Contes indiens (Feer)/Récit/27

(p. 179-182).

RÉCIT DE LA 27e FIGURE



La vingt-septième figure empêcha l’auguste roi Bhoja de monter sur le trône en lui disant : « Eh ! roi Bhoja, ce trône était à Vikramâditya ; écoute les qualités de ce roi :

« Un jour, l’auguste Vikramâditya se promenait dans le pays. Sur le chemin, un voyageur l’apercevant lui dit : Eh ! grand roi, il y a à l’Orient une ville appelée Vetâlapura, dans laquelle se trouve une divinité qui a nom Çonitapriyâ : chaque jour, sur l’autel de cette divinité, se fait l’offrande d’un homme. En suivant toujours ce chemin, nous atteignîmes cette localité. Les gens du roi de ce pays s’emparèrent de nous et nous mirent en prison dans l’intention de nous sacrifier : mais nous sommes dans la force de l’âge ; nous trouvâmes le moyen de nous échapper et de sauver notre vie.
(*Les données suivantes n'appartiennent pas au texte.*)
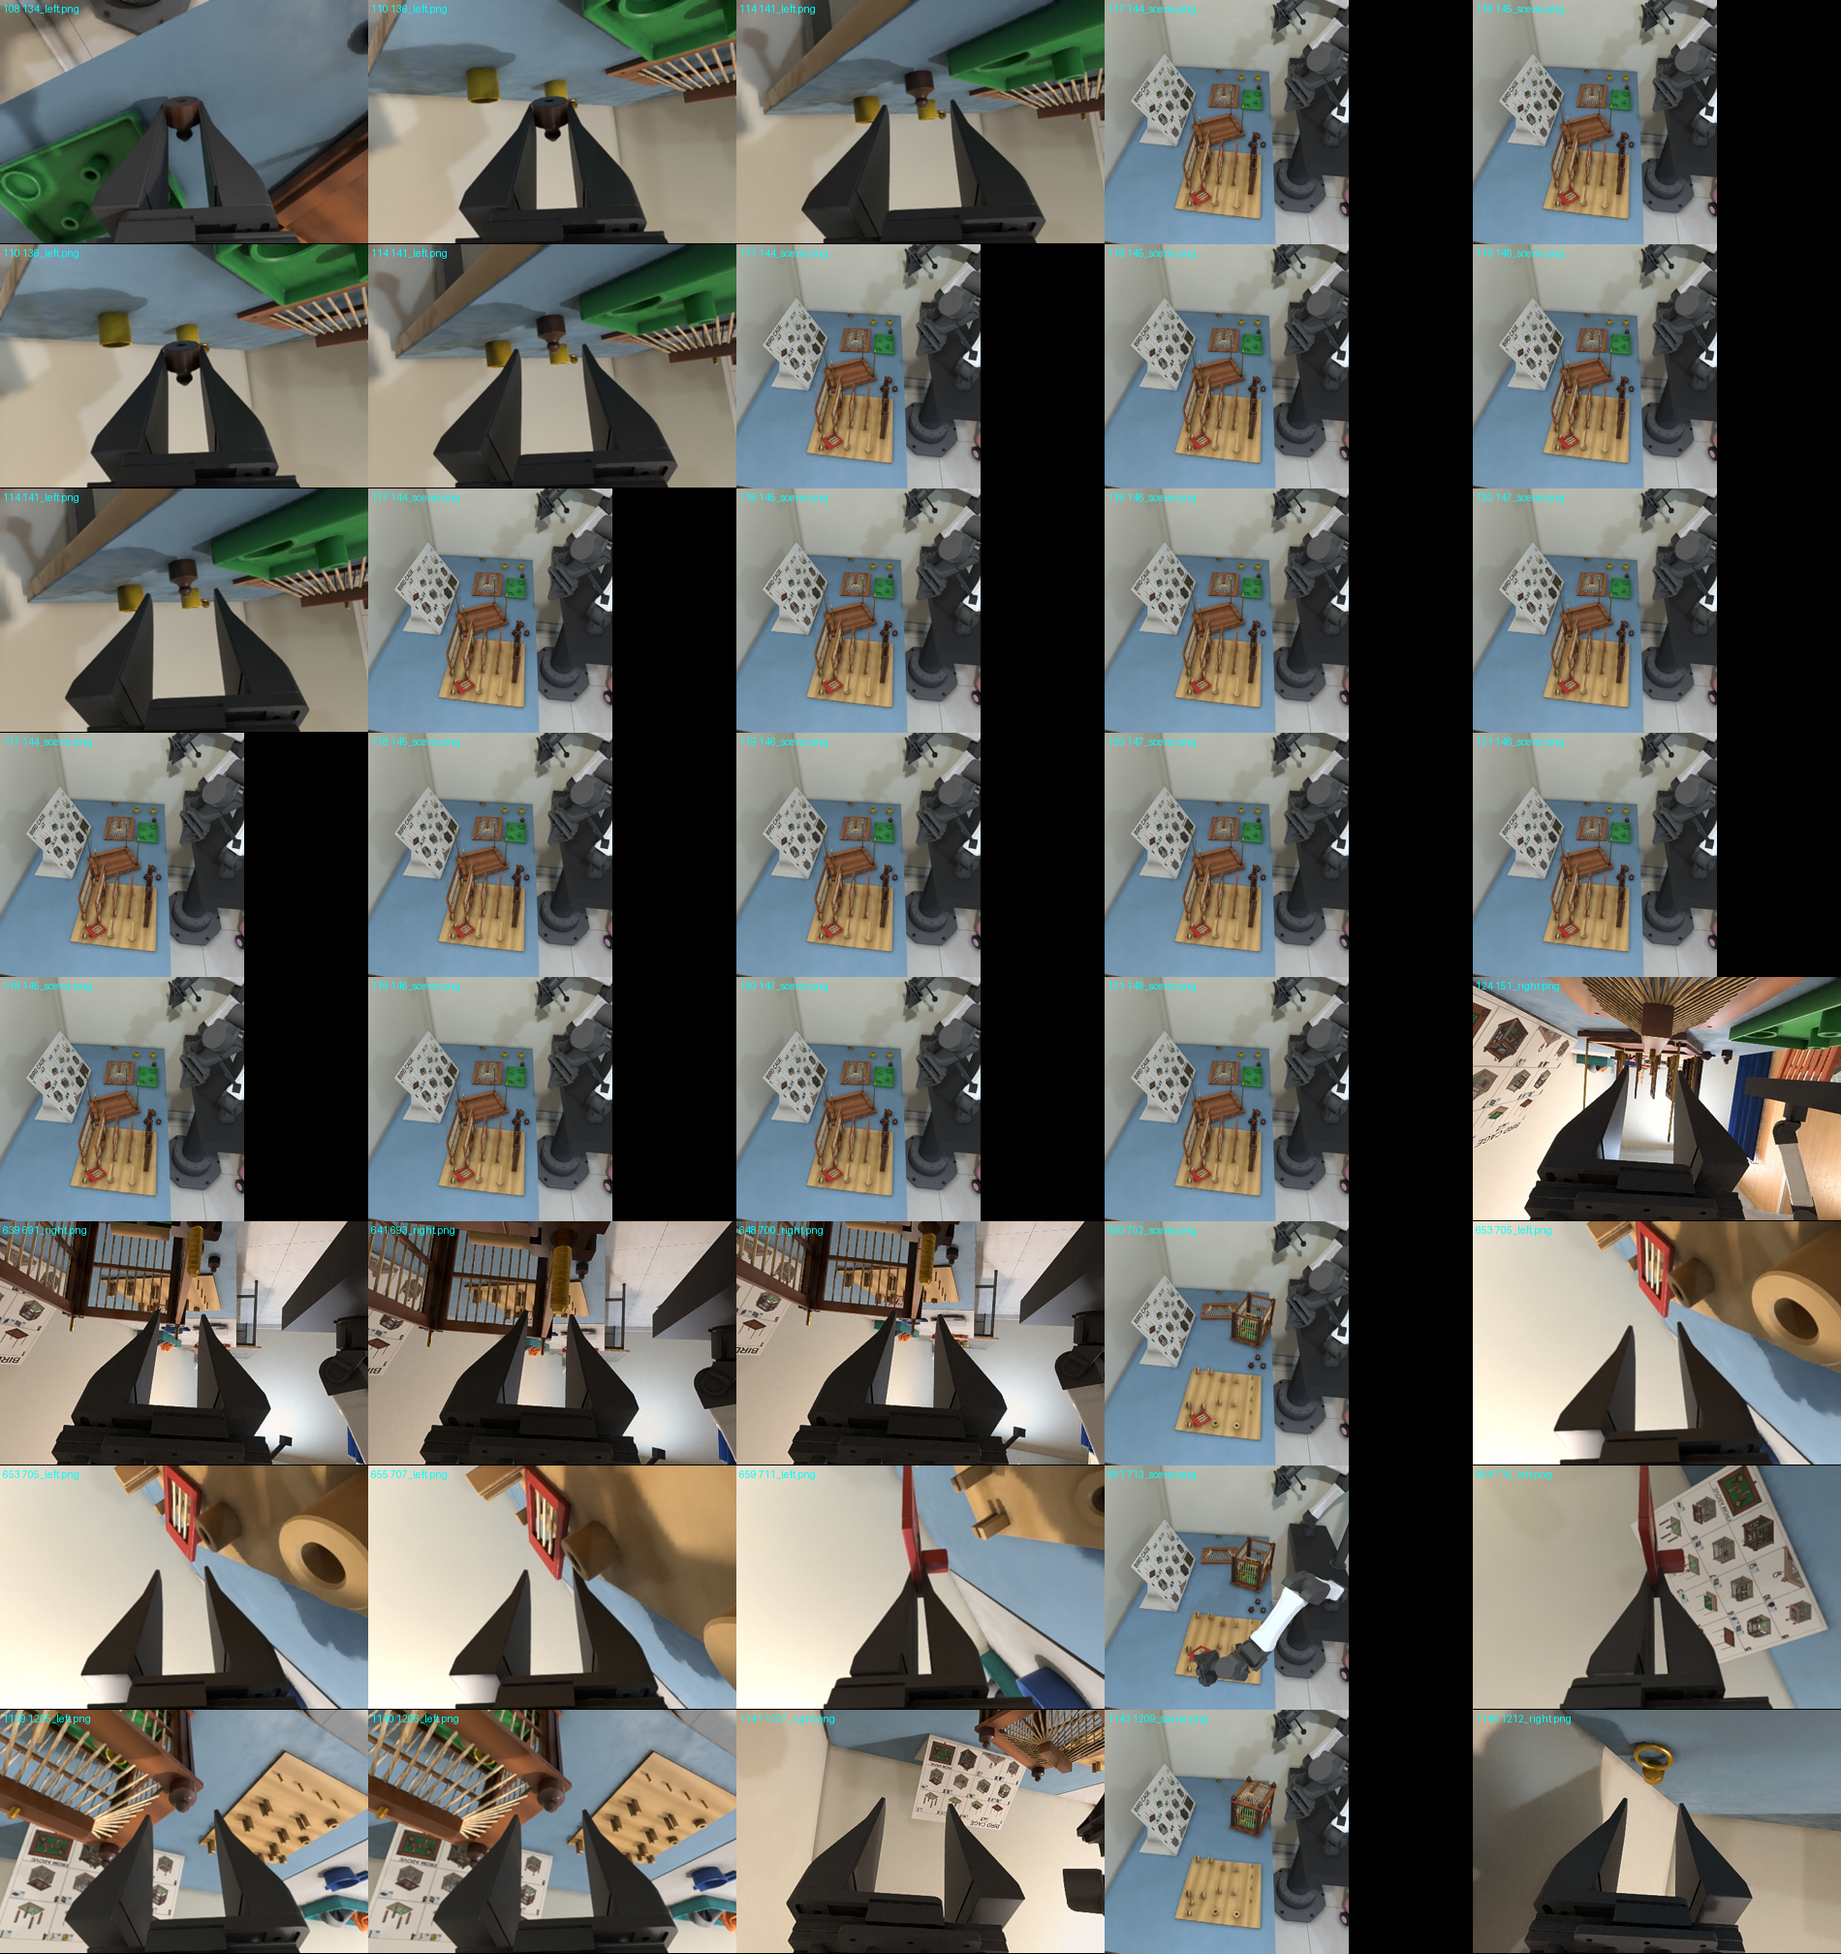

« À l’ouïe de ce discours, la curiosité du roi fut éveillée ; il se rendit à Vetâlapura, se proposant de voir cette divinité. Quand il fut en présence des gens du roi de ce pays, il leur fit une instruction sur la loi : — Messieurs, leur dit-il, j’ignore en vertu de quelle loi vous offrez pour votre bien-être à la divinité le sacrifice d’une grande créature, d’un homme. Pendant combien de jours le bien-être résultant de cette fête et de cette offrande vous procurera-t-il des jouissances dans le Samsâra ? Vous ne savez pas quelles souffrances vous attendent pour longtemps dans le Naraka à cause du péché de cette fête où l’on fait du mal à une grande créature. Quant à cette déité, quelque don qu’elle vous fasse pour vous témoigner son contentement du mal que vous avez fait à un homme, malheur à la divinité de cette déité qui accepte un sacrifice humain !

« Après avoir ainsi blâmé les gens du pays pour les corriger, il s’avança vers l’autel de cette divinité, et il vit qu’un prédicateur, après avoir baigné un homme, l’avoir orné d’habits rouges, de sandales rouges, de guirlandes rouges, l’amenait comme pour le sacrifier. En voyant ces gens, l’auguste Vikramâditya s’écria : Fi ! méchants et pervers que vous êtes, lâchez cet homme à l’instant ; il est anéanti par la crainte de la mort. S’il vous faut absolument une victime humaine à sacrifier, je m’offre librement moi-même en victime ; mais jamais il ne pourra arriver que, en ma présence, un homme éperdu par la crainte de la mort soit livré comme victime pour le Naraka.

« En entendant parler le roi, ces gens furent extrêmement surpris et dirent : Ô grand être, tu es un homme fidèle au devoir jusqu’à l’excès ; on ne voit pas d’homme comme toi, qui, pour sauver la vie d’un individu avec lequel tu n’as aucun lien de parenté, t’efforces de renoncer à la tienne et n’en fais pas plus de compte que d’un brin d’herbe. Quand la maison brûle, le riche qui possède divers biens acquis au prix de beaucoup d’efforts douloureux, la femme belle et fidèle à son mari, le pandit, l’homme du devoir abandonnent leurs enfants et tout ce qu’ils ont de plus cher ; ils prennent la fuite pour garantir leur propre vie. Toi, pour sauver un étranger dont tu ne connais ni le pays, ni les mœurs, ni la famille, tu es prêt à renoncer à la vie à laquelle on tient (généralement) à l’excès ! il est difficile de trouver un homme semblable à toi pour l’empressement à secourir les autres.

« Après avoir adressé au roi ces paroles, ils coupèrent les liens de l’homme amené pour le sacrifice et le lui remirent. Constamment préoccupé de la pensée de faire ce qu’il fallait, l’auguste Vikramâditya saisit son glaive et se préparait à s’immoler, quand, à l’instant, la déesse apaisée dit au roi ; Hé ! grand roi, je suis contente ; demande ce que tu veux choisir. — Le roi répondit : Hé ! déesse, si tu es satisfaite, accorde-moi ce don de mon choix : exauce le désir qui fait venir ces gens ici pour un sacrifice, et, à partir d’aujourd’hui, n’accepte plus aucun sacrifice humain. Accorde-moi ces deux choses. — Qu’ainsi soit, répondit la déesse ; et, à dater de ce jour, aucun sacrifice humain ne lui fut plus offert. »

L’auguste roi Bhoja, ayant entendu ce discours de la vingt-septième figure, renonça ce jour-là encore.